PCOS and Infertility

PCOS and Infertility

Polycystic ovarian syndrome and infertility tend to go hand in hand in most cases. We all know what infertility is, but do you know the definition of polycystic ovarian syndrome? We will address that as well as the options that you have to address the problem. Claim Your 20 Free Pregnancy Tests – Click Here

What is polycystic ovarian syndrome?

Polycystic ovarian syndrome (PCOS) troubles 4%-18% of women between the ages of 15-44 in America alone.

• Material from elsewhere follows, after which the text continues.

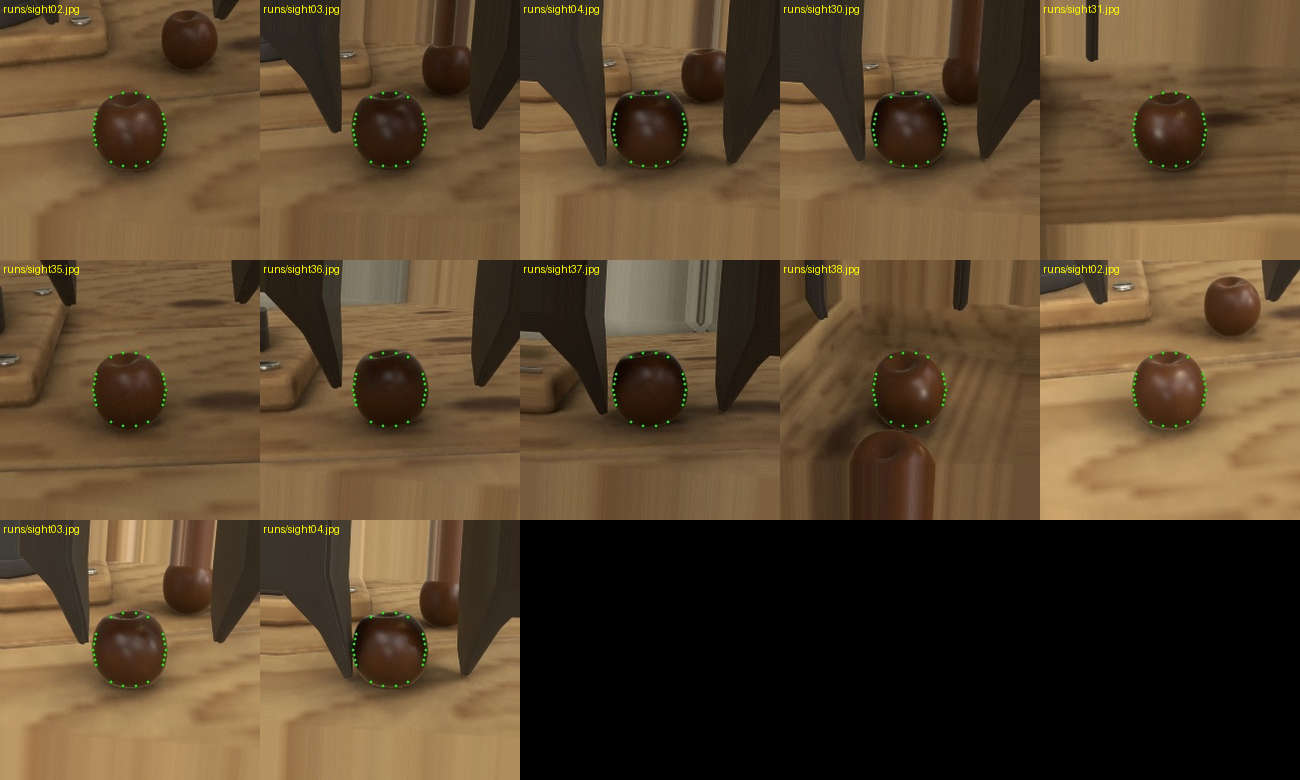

This number is shocking and even more shocking when you discover it is you. But what is it? It is hormonal imbalances in the female body that can cause a change in health, ovarian cysts, and their menstrual cycle changes as well. Every woman is different; you may or may not have all of these things happen to you.

Who does it affect?

Most commonly this is diagnosed in women 20-30 years of age but it can be diagnosed in teenagers. Prominently these women are overweight, and usually have insulin resisting antibodies that throw off the hormones in the first place. What some of these women do not know once they are overweight is that this can damage their fertility. They may have struggles getting pregnant due to the weight and the syndrome.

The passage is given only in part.